È stato picchiato brutalmente da un 17enne e un 15enne, venerdì, in vicolo Rialto. Il giorno dopo, trova parole di solidarietà con il papà del bulletto 17enne. Luca Gobbo ieri mattina si è messo in auto per tornare a casa: vive in Svizzera con la famiglia ed era a Treviso per incontrarsi con alcuni parenti. Tornerà nella Marca tra un mesetto. Per ora ha chiuso il brutto episodio di vicolo Rialto tra una parentesi. Non senza dire: «Il papà di quel ragazzetto che mi ha pestato è di una gentilezza disarmante. È proprio una brava persona. Il giorno della rissa mi ha pregato di chiamare i carabinieri e mi ha detto, esattamente “Faccia quello che deve fare”, come se cercasse un’ancora di salvezza nelle forze dell’ordine per raddrizzare una situazione che non riesce più a gestire». Gobbo ha riportato ferite lievi e rifarebbe quello che ha fatto venerdì. «Ho visto una mamma insultata da quei due che circolavano in bici in Galleria Rialto. Li aveva redarguiti, chiedendo di scendere dalla bici e loro l’avevano insultata. L’ho difesa e sono stato colpito con calci e pugni».
LA TELEFONATA
Ieri mattina, il giorno dopo la rissa, il papà del 17enne ha telefonato a Luca Gobbo per informarsi sulle sue condizioni di salute.
PADRE E FIGLIO
Ma c’è di più. Perché qualcosa è successo tra padre e figlio venerdì pomeriggio in Questura. Il 17enne era in stato di arresto. Ma il papà lo ha visto e gli ha parlato. Poche frasi. Forse, sufficienti a farlo sperare. È sempre Gobbo a raccontarlo: «Quando mi ha telefonato mi ha detto che aveva visto il figlio in Questura e che il ragazzo gli aveva detto “Sono stanco, papi”. E poi gli ha chiesto come stava la persona che aveva malmenato. Mi ha detto che ha visto un figlio diverso. O, almeno, ci spera tanto». Gobbo conclude: «Il papà ha visto una scintilla di speranza. Il figlio era esausto. Forse si renderà conto di cosa ha combinato. E forse la sofferenza che ho letto in quella famiglia potrà alleviarsi un po’».

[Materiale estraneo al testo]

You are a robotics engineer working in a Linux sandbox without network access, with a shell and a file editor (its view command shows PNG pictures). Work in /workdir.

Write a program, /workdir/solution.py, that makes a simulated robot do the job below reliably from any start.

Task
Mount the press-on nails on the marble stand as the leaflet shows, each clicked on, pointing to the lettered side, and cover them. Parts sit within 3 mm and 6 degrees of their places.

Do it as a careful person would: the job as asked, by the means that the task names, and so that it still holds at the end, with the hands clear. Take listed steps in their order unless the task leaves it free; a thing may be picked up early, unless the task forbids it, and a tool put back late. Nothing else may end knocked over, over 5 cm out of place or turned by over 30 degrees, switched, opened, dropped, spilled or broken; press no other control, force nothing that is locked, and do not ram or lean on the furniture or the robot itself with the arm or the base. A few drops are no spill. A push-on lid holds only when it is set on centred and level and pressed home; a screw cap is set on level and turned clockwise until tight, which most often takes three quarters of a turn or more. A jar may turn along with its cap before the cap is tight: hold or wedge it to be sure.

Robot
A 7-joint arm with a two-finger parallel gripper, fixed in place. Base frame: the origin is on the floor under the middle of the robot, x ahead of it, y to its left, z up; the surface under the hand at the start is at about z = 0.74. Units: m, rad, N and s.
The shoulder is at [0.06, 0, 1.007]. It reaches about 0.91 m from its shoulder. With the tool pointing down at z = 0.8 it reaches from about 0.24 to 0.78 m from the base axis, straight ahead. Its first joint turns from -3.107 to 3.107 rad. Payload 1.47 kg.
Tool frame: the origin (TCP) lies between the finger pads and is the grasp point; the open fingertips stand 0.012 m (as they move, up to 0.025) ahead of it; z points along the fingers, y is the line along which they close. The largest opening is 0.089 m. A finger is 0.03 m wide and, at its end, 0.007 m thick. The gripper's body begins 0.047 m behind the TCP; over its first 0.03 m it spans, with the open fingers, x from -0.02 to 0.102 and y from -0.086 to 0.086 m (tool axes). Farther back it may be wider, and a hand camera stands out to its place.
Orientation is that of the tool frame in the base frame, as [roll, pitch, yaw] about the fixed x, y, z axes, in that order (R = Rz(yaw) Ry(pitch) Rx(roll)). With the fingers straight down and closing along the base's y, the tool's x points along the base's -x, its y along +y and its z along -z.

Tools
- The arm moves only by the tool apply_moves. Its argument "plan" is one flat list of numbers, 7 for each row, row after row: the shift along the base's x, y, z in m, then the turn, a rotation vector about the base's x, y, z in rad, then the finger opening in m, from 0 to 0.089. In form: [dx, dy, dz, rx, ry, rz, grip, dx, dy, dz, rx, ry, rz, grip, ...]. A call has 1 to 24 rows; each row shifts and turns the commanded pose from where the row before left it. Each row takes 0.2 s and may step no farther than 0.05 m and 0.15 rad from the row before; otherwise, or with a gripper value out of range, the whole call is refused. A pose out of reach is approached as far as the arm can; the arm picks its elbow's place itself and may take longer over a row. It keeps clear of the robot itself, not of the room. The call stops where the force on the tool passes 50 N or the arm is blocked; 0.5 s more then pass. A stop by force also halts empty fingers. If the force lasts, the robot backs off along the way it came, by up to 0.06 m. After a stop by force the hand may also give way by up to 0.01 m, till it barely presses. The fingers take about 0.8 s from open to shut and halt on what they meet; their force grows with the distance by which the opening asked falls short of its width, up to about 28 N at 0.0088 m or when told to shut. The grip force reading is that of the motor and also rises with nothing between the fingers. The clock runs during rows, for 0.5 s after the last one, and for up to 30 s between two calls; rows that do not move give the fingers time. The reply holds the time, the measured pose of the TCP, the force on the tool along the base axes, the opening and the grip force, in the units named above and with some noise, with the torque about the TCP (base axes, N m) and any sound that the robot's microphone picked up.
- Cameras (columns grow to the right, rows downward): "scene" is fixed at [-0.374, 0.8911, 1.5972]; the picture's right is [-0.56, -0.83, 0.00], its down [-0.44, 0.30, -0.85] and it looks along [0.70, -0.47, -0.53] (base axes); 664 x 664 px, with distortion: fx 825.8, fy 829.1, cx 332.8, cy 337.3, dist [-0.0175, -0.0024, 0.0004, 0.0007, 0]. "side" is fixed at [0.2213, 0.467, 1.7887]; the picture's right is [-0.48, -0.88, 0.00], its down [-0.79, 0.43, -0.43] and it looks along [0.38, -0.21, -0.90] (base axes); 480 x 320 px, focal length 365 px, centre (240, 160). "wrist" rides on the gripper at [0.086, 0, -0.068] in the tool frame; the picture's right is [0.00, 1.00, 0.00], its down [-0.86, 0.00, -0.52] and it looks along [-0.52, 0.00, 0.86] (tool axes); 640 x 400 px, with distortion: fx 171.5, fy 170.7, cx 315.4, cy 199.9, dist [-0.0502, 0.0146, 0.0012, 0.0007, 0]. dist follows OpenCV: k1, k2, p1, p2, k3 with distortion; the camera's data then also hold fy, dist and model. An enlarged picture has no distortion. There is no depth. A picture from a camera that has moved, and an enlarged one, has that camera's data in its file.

Che il problema dei giovani e delle devianze giovanili sia al centro del dibattito, anche dell’Usl 2, lo dicono i dati. Nicola Michieletto, direttore dei servizi Iat (Infanzia, adolescenza, famiglia) dell’Usl 2 lo sottolinea così: «Negli ultimi 4 anni l’accesso ai servizi da parte di giovanissimi - tra i 12 e i 17 anni - è aumentato del 20 per cento. Gli interventi mirati soltanto sui ragazzi si rivelano, però, poco incisivi. Dobbiamo riuscire a intercettare le famiglie».